When I watch shows like All In with Chris Hayes, I imagine myself on the panel, adding my two cents to whatever is going on in the world.  Of course, that seems a lot less likely.  The point is that I like to think about an issue and offer my analysis or solutions. As far as that goes, I don't have a preference between doing product development or proofreading a weekly grocery ad.

GREAT NEWS!!!  I have hit the amount of money I set out to raise - $1,040!  That amount is what I need to cover December and January rent.  It was a colossal effort that has left me very emotionally drained.  I was raised(mostly) on a hog farm, living in an old farm house with a wood burning furnace and no indoor plumbing, so asking for help is not very easy for me.  

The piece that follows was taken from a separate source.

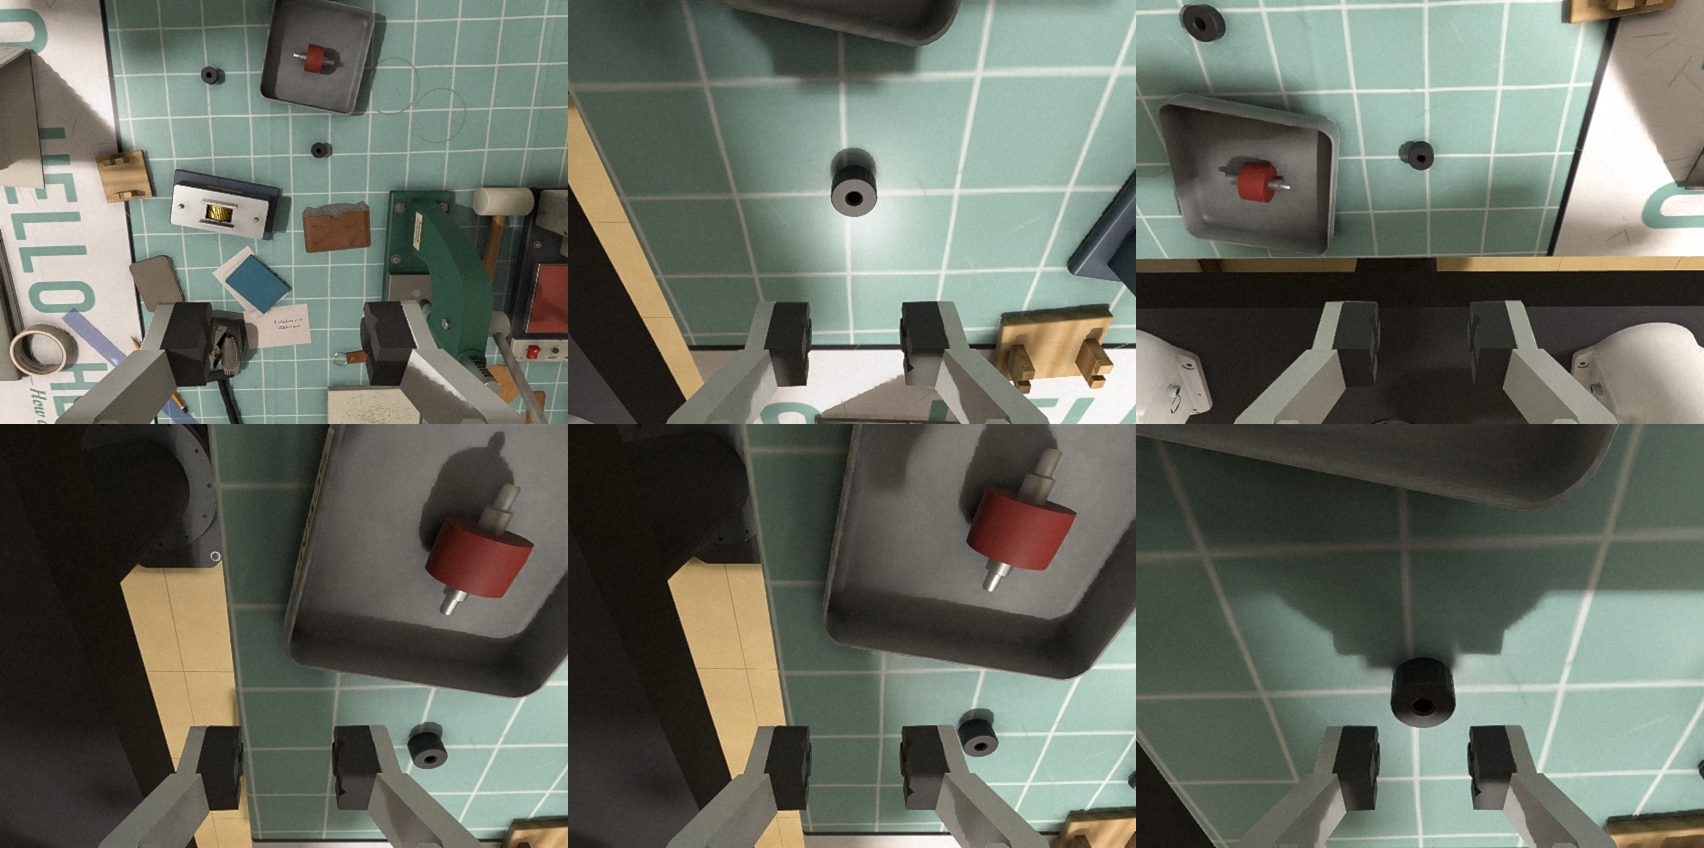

I honestly don't know how politicians maintain sufficient guile to continually fundraise.  

A big thanks to the following for RT'ing my tweets:

Chris Hayes - Being mentioned on his show was huge.

Ed Schultz  -  Many RT's came from his followers.

Keith Olbermann - Honestly, nobody increased my page views more from a single retweet. That man is a force of nature. MSNBC should regret losing him.

Lawrence O'Donnell - Big fan of his. His RT garnered page hits and much respect.

Ana Marie Cox - Not only did she RT, but she donated as well. Someone get her a show! My cat, Ms. Teschmacher thanks you...

Tracy Clayton a.k.a. @BrokeyMcPoverty

My next step is to call up the building manager, Rick, and see if he'll stop the eviction if I give him all the rent.  If not, I'll have to take the money I raised, and scramble to find another apartment.

Last special thanks to my great friend, Shane Chaney.  We grew up in the same town and now live 1 street away in the Clifton neighborhood in Cincinnati.  He has bought more dinners for me than I can count, and thanks to him simply being there, I have maintained my sanity.  He also loaned me the money for November's rent, which I hope to pay back sooner than later.  

Shane is an accomplished freelance Audio/Video engineer who can think fast on his feet, direct, and consult on anything from home theater set up to coordinating sound/video for a major convention. 

If you need someone that fits that description, please look him up.

Thanks to everyone.  I'll update you all with what the building guy says later.